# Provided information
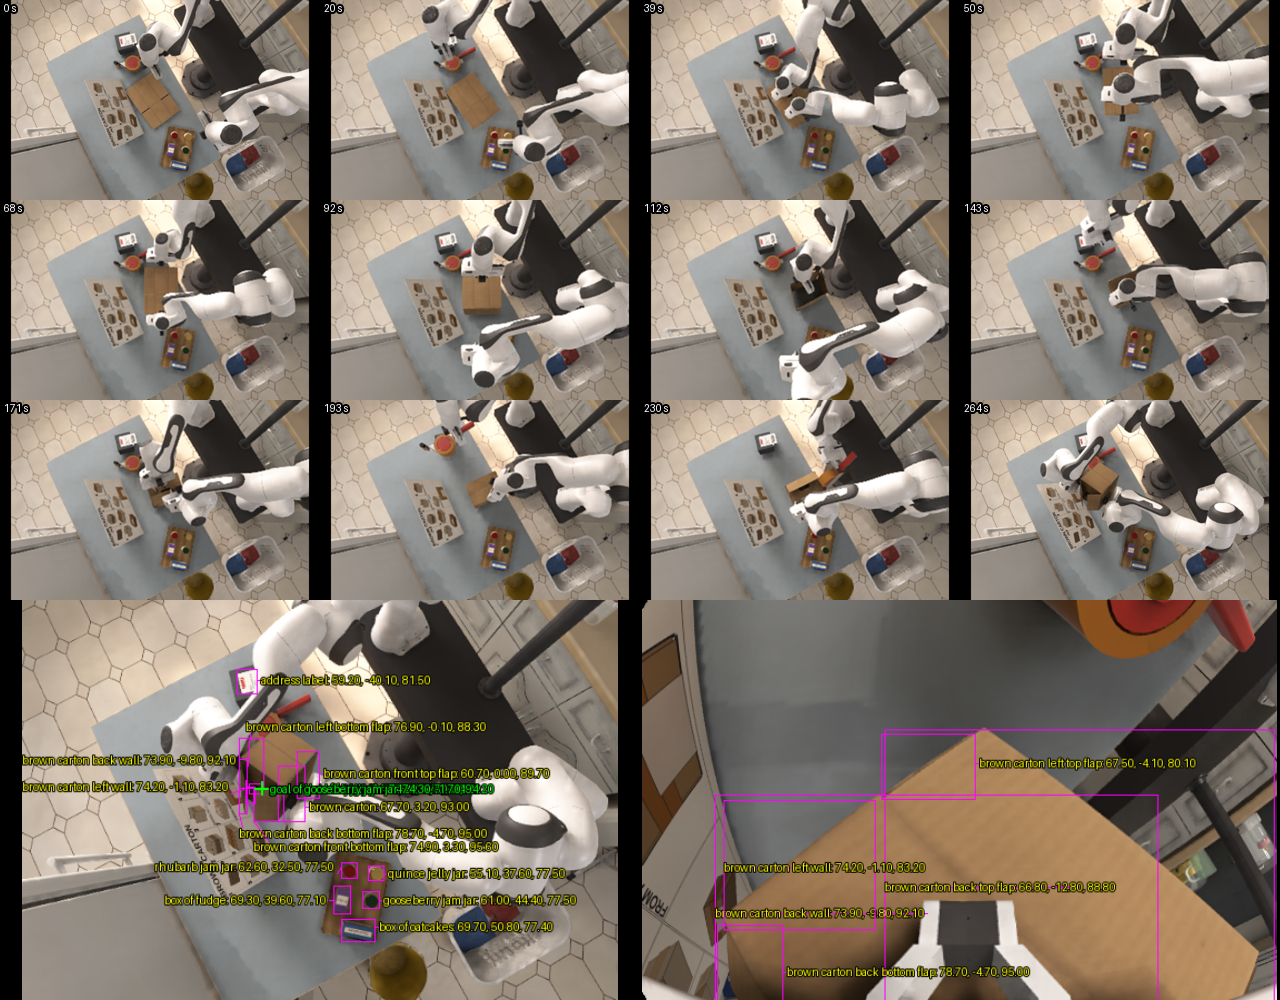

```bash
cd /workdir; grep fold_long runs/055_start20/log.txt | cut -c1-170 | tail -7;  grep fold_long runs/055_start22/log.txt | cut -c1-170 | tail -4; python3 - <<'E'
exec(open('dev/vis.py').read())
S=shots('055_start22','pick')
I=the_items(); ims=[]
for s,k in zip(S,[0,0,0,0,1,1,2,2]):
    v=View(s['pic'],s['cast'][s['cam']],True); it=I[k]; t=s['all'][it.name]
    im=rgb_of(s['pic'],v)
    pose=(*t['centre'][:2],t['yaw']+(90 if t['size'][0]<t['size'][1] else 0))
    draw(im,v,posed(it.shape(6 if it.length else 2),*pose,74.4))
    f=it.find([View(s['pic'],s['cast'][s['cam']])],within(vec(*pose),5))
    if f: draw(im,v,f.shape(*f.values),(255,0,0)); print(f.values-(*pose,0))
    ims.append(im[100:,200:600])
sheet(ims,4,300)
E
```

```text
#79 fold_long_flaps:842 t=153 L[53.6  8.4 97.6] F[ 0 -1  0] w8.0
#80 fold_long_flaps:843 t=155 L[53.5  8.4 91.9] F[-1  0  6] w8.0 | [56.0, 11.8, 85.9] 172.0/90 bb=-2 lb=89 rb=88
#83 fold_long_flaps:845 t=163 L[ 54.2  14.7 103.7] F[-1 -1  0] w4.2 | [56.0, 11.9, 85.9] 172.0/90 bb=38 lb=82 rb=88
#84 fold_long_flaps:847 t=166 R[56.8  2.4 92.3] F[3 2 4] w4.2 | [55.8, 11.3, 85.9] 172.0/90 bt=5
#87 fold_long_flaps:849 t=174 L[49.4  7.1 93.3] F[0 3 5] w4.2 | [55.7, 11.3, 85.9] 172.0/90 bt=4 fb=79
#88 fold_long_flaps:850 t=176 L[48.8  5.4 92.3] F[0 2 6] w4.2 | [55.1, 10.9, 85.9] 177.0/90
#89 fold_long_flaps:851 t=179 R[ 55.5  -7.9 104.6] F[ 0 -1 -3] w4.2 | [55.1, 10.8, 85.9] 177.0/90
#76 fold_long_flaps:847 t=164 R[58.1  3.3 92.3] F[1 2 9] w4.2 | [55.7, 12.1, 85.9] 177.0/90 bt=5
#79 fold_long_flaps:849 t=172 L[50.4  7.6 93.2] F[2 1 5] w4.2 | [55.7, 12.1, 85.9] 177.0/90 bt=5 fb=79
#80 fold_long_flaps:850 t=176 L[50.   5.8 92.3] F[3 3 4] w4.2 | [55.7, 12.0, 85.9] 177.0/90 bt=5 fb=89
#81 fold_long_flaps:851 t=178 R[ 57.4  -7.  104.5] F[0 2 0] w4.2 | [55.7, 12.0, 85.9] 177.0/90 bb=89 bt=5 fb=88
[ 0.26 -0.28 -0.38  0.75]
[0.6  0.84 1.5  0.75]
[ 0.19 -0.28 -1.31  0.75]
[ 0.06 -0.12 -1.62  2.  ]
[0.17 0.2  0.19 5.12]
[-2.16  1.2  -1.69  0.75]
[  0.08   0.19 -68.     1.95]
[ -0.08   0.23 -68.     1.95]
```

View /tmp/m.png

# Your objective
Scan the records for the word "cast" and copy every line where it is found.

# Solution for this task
    v=View(s['pic'],s['cast'][s['cam']],True); it=I[k]; t=s['all'][it.name]
    f=it.find([View(s['pic'],s['cast'][s['cam']])],within(vec(*pose),5))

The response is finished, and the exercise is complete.